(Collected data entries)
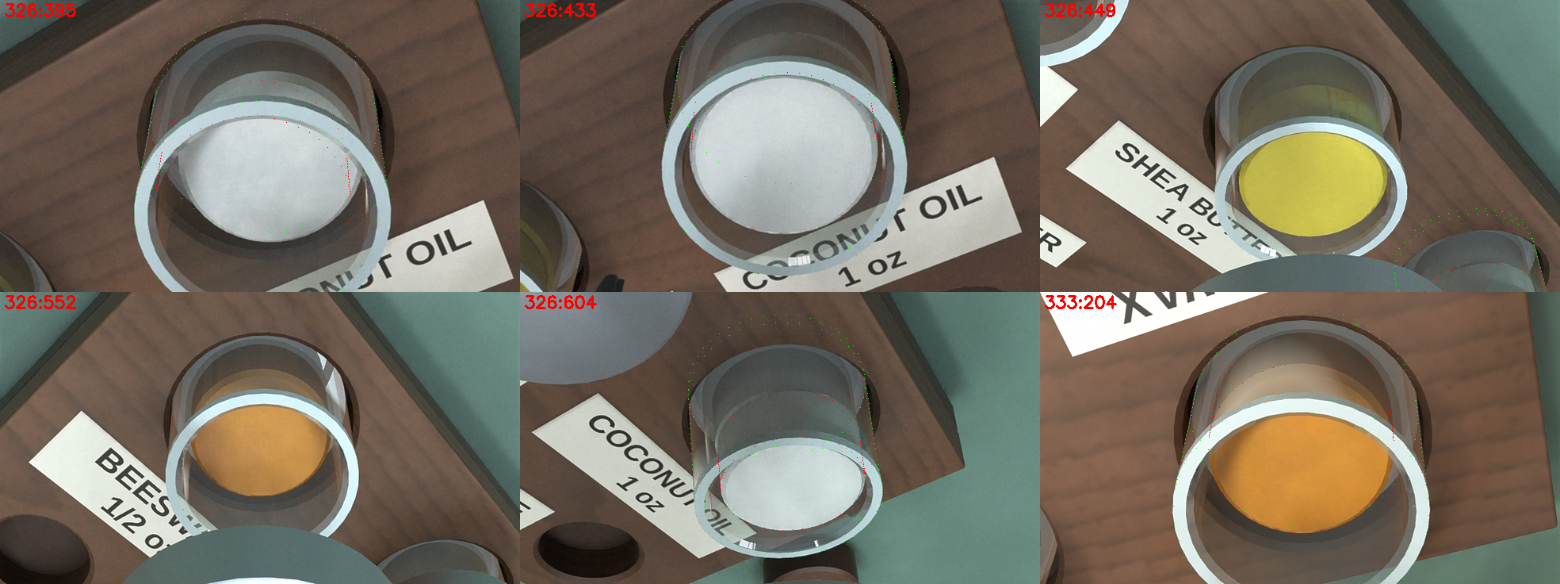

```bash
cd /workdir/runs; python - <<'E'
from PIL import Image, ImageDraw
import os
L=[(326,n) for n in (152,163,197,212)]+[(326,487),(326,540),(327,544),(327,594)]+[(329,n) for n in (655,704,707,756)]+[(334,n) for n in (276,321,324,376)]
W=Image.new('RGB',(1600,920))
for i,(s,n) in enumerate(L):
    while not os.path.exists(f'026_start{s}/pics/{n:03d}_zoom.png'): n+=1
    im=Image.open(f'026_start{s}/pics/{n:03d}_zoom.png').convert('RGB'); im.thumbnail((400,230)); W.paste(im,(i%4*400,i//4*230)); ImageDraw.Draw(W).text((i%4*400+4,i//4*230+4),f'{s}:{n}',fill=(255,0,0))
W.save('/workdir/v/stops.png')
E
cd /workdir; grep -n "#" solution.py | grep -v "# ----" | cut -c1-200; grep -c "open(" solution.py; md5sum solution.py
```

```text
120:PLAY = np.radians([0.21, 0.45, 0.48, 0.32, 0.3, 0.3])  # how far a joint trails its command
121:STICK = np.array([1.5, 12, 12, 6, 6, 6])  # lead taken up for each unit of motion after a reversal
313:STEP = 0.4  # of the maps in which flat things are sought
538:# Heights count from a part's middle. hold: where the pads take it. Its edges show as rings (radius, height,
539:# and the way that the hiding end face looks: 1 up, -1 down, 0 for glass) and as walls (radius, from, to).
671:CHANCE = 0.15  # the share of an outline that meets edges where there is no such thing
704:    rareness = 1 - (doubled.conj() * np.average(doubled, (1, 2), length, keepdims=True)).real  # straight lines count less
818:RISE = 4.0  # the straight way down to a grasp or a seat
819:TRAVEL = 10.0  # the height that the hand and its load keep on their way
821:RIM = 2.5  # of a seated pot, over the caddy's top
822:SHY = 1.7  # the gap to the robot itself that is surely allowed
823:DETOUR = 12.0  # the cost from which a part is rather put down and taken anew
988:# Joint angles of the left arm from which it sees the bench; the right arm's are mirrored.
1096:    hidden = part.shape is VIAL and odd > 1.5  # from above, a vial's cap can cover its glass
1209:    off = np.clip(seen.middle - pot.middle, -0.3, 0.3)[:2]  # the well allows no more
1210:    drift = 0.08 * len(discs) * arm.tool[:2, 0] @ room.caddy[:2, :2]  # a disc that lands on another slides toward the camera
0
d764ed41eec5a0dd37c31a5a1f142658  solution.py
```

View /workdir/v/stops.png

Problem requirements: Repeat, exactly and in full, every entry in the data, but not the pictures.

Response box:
```bash
cd /workdir/runs; python - <<'E'
from PIL import Image, ImageDraw
import os
L=[(326,n) for n in (152,163,197,212)]+[(326,487),(326,540),(327,544),(327,594)]+[(329,n) for n in (655,704,707,756)]+[(334,n) for n in (276,321,324,376)]
W=Image.new('RGB',(1600,920))
for i,(s,n) in enumerate(L):
    while not os.path.exists(f'026_start{s}/pics/{n:03d}_zoom.png'): n+=1
    im=Image.open(f'026_start{s}/pics/{n:03d}_zoom.png').convert('RGB'); im.thumbnail((400,230)); W.paste(im,(i%4*400,i//4*230)); ImageDraw.Draw(W).text((i%4*400+4,i//4*230+4),f'{s}:{n}',fill=(255,0,0))
W.save('/workdir/v/stops.png')
E
cd /workdir; grep -n "#" solution.py | grep -v "# ----" | cut -c1-200; grep -c "open(" solution.py; md5sum solution.py
```

```text
120:PLAY = np.radians([0.21, 0.45, 0.48, 0.32, 0.3, 0.3])  # how far a joint trails its command
121:STICK = np.array([1.5, 12, 12, 6, 6, 6])  # lead taken up for each unit of motion after a reversal
313:STEP = 0.4  # of the maps in which flat things are sought
538:# Heights count from a part's middle. hold: where the pads take it. Its edges show as rings (radius, height,
539:# and the way that the hiding end face looks: 1 up, -1 down, 0 for glass) and as walls (radius, from, to).
671:CHANCE = 0.15  # the share of an outline that meets edges where there is no such thing
704:    rareness = 1 - (doubled.conj() * np.average(doubled, (1, 2), length, keepdims=True)).real  # straight lines count less
818:RISE = 4.0  # the straight way down to a grasp or a seat
819:TRAVEL = 10.0  # the height that the hand and its load keep on their way
821:RIM = 2.5  # of a seated pot, over the caddy's top
822:SHY = 1.7  # the gap to the robot itself that is surely allowed
823:DETOUR = 12.0  # the cost from which a part is rather put down and taken anew
988:# Joint angles of the left arm from which it sees the bench; the right arm's are mirrored.
1096:    hidden = part.shape is VIAL and odd > 1.5  # from above, a vial's cap can cover its glass
1209:    off = np.clip(seen.middle - pot.middle, -0.3, 0.3)[:2]  # the well allows no more
1210:    drift = 0.08 * len(discs) * arm.tool[:2, 0] @ room.caddy[:2, :2]  # a disc that lands on another slides toward the camera
0
d764ed41eec5a0dd37c31a5a1f142658  solution.py
```

View /workdir/v/stops.png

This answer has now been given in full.